Вечером глаза становились больше и чуточку на выкате это мозг, разбухший до приятного безобразия, слегка выдавливал глазные яблоки наружу, уши вечером тоже более обычного лопушились и все из-за мозга расслабленного приглушенной тишиной уходящего дня, полумраком улиц и площадей, прохладой комнат и домашней шерстяной одеждой. Вечером думалось легче, масштабней, я бы даже сказал мудрее и глубже, рождались грандиозные планы, возникали сказочные сюжеты и удивительные персонажи…

То вдруг выстраивались в ряд многометровые боевые черепахи-тортиллы, клеенчатыми чешуйчатыми мордами они щерились в пустоту комнаты лязгая всевозможным оружием, закрепленным на их потертых от сражений и скитаний панцирях. Боевые тортиллы хорами мурлыкали бравурные гимны своего непобедимого войска. Ровными шеренгами маршировали мимо писателя орды боевых черепах, вот легкие низкорослые молодые черепашата в касках напоминающих детские ведёрки, вооружение: луки, стрелы, копья и заточенные, как лезвия, алебарды. Вот поплотнее шеренга эти неповоротливые тягловые черепахи несли на своих спинах тяжелые тупоголовые в резных древесных чехлах ракеты и снаряды. Тех сменяли тортилльи женского рода с бело красными шляпками на головах, причудливыми узорами расписанные женские черепашьи лица, тонкие быстрые черепахи из медицинского корпуса, и из сектора изящной смерти. Колонны двигались мимо меня, черепахи маршировали так величественно и с таким достоинством и преклонением, что Писатель чувствовал себя натуральным черепашьим царем принимающим парад верных подданных. Ур-ур-ур-ур четырехкратное мурлыкающе приветствие эхом удаляющихся голосов растворилось в туманном облаке.
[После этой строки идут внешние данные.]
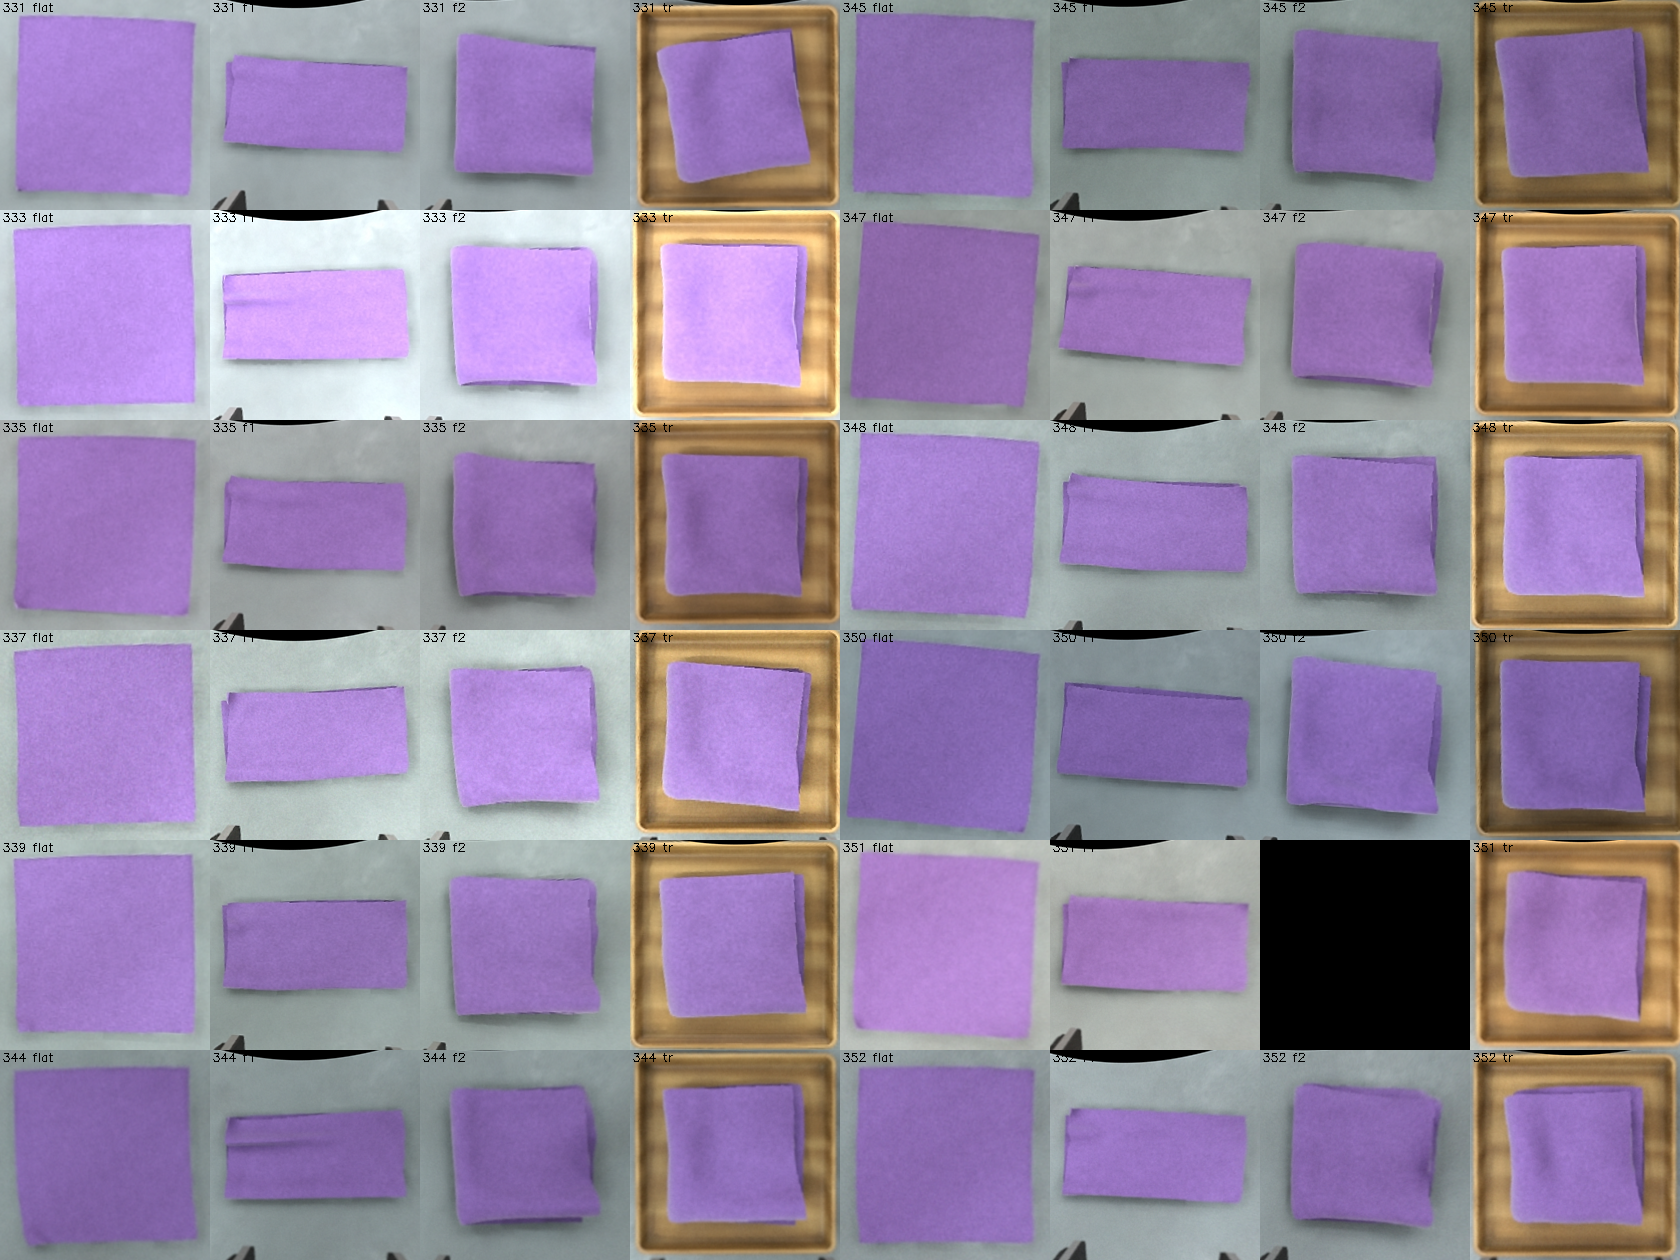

То окружали повсюду, размером с лесного муравья малюсенькие добрые колдуны сотни тысяч маленьких существ, в крохотных колпачках на головах и плащах размером с копеечку размахивали еще более микроскопическими полупрозрачными волшебными палочками, готовые в секунду исполнить любое, но малюсенькое, как и сами волшебники, твоё желание. Серебряный искрящийся блеск вокруг их фигур приятно слепил глаза Писателя сквозь толстые стекла защитных очков в деревянной грубой оправе.

Вооружившись сотнями карандашей, ручек и перьев, Писатель, потея и напрягаясь записывал все, что появлялось вокруг него, под ним, над ним или даже в нем. Сломанные карандаши летели в сторону, закончившиеся ручки в корзину, ловко выхватывая чистые листы бумаги он до боли в пальцах и до мозолей на локтях фиксировал сюжеты магических турниров и интеллектуальных игр, записывал сценарные планы сказок, зарисовывал схемы волшебных лабиринтов, подземелий и замков.

Не слушающимися уставшими руками размашисто зарисовывал детали одежды персонажей новых пока никому неведанных историй. Изображал странные приборы, назначения которых он и сам пока не знал, и фантастические лица и фигуры тех о ком только догадывались.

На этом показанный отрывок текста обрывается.